To get the function ##\epsilon(t,r)## we have to fulfill local energy-conservation, i.e.,
$$\partial_{\mu} T^{\mu 0}=\partial_{\mu} [\epsilon u^{\mu}]=\dot{\epsilon} - \vec{\nabla} (\epsilon \vec{e}_r)=0.$$
Using the formula for the divergence in spherical coordinates, you get
$$\dot{\epsilon}=\frac{1}{r^2} \partial_r (r^2 \epsilon).$$
The general solution obviously is
$$\epsilon(t,r)=\frac{f(t-r)}{r^2}.$$
Now we have to express ##T^{\mu \nu}## in the frame, where the source moves with velocity ##\beta## in ##z## direction. This is most easily achieved by writing everything in covariant form, but this is very easy since
$$T^{\prime \mu \nu}=\epsilon(x) u^{\prime \mu} u^{\prime \mu}.$$
The energy density in the moving frame thus is
$$\epsilon'(x')=\epsilon(x) (u^{\prime 0})^2,$$
but
$$u^{\prime 0}=\gamma (1+\beta \cos \vartheta) = \frac{1+\beta \cos \vartheta}{\sqrt{1-\beta^2}}$$
and thus indeed
$$\epsilon'=\frac{(1+\beta \cos \vartheta)^2}{1-\beta^2} \epsilon,$$
but now you must consider that ##\cos \vartheta## is the polar angle in the restframe of the source. But you want this in terms of the polar angle in the frame, where the source is moving.

To this end we first write everything in covariant form in the restframe.

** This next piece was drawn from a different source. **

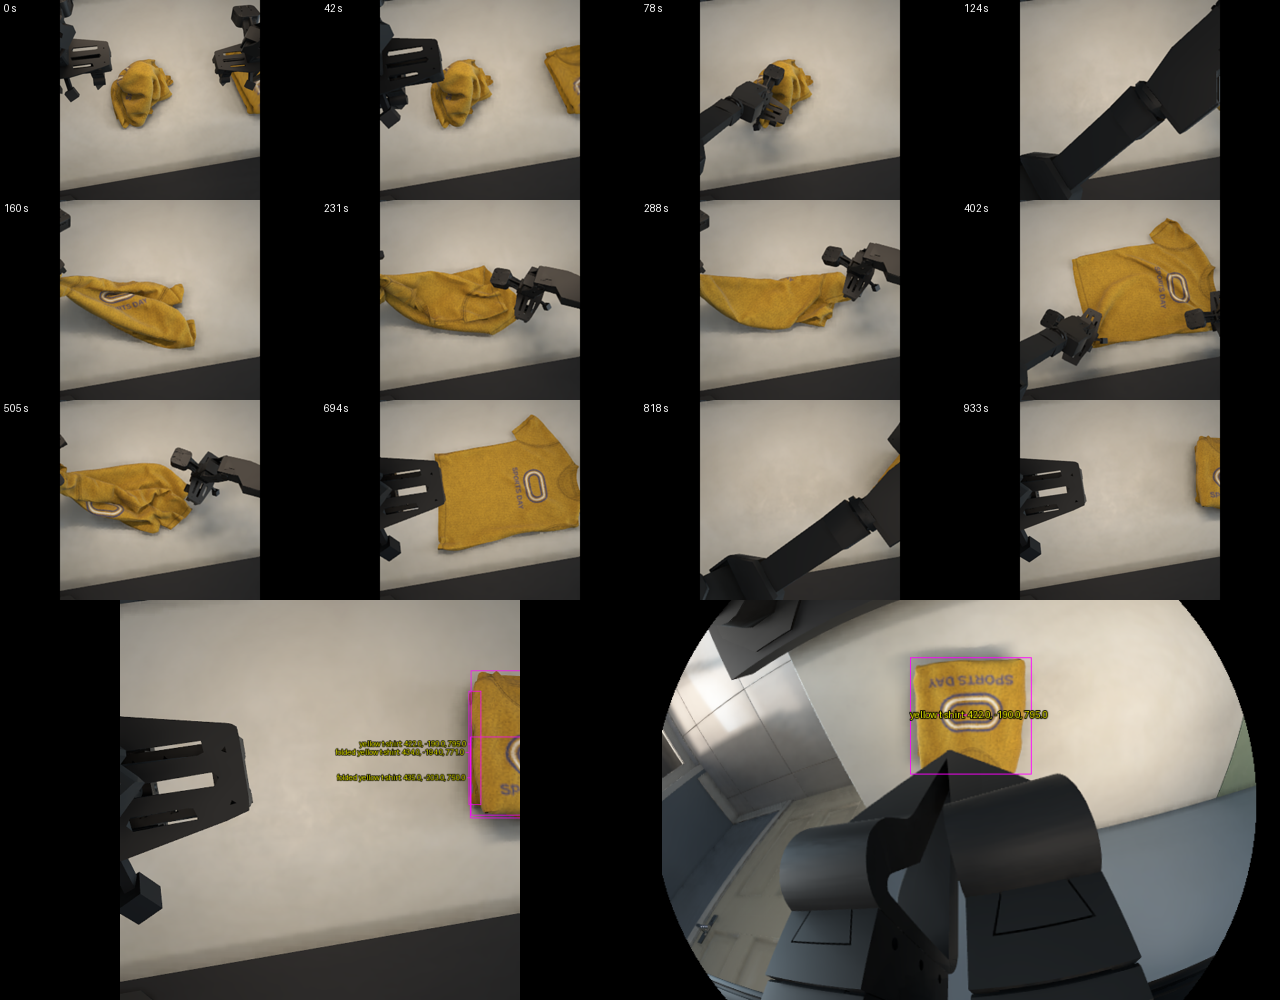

There the four-velocity of the source is ##V=(1,0,0,0)## and the covariant expression for the spatial distance from the origin in the restframe of the source thus is
$$R=r=\sqrt{(V\cdot x)^2-x \cdot x}$$
and
$$u=\frac{1}{R} [x+V (R-V\cdot x)].$$
Finally
$$\epsilon=\frac{f(u \cdot x)}{R}.$$
Now we can simply rewrite everything in the frame where the source moves with velocity ##\beta## along the 3-axis:
$$V'=\gamma(1,0,0,\beta), \quad \gamma=\frac{1}{\sqrt{1-\beta^2}}.$$
Then
$$R=\sqrt{(V' \cdot x')^2-x' \cdot x'}=\sqrt{\gamma^2(t'-\beta r' \cos \vartheta'))^2-t^{\prime 2} + r^{\prime 2}}.$$
Further
$$u' \cdot x'=x' \cdot V'-R=\gamma(t'-\beta r' \cos \vartheta'))-R$$
and again
$$T^{\prime \mu \nu}=\frac{1}{R^2} f(u' \cdot x') u^{\prime \mu} u^{\prime \mu}.$$
Thus you finally get
$$\frac{\epsilon'}{\epsilon}=\frac{T^{\prime 00}}{T^{00}}=\frac{(u^{\prime 0})^2}{(u^0)^2}=(u^{\prime 0})^2.$$
Now
$$u^{\prime 0}=\frac{1}{R} [t'(1-\gamma^2) + \gamma R + \gamma^2 \beta r' \cos \vartheta'].$$
BTW you can easily check that in both frames energy and momentum are conserved,
$$\partial_{\mu} T^{\mu \nu}=\partial_{\mu}' T^{\prime \mu \nu}=0.$$

It's also clear that this calculation takes into account all kinematical effects, i.e., Doppler shift of the frequency/wave length and aberration.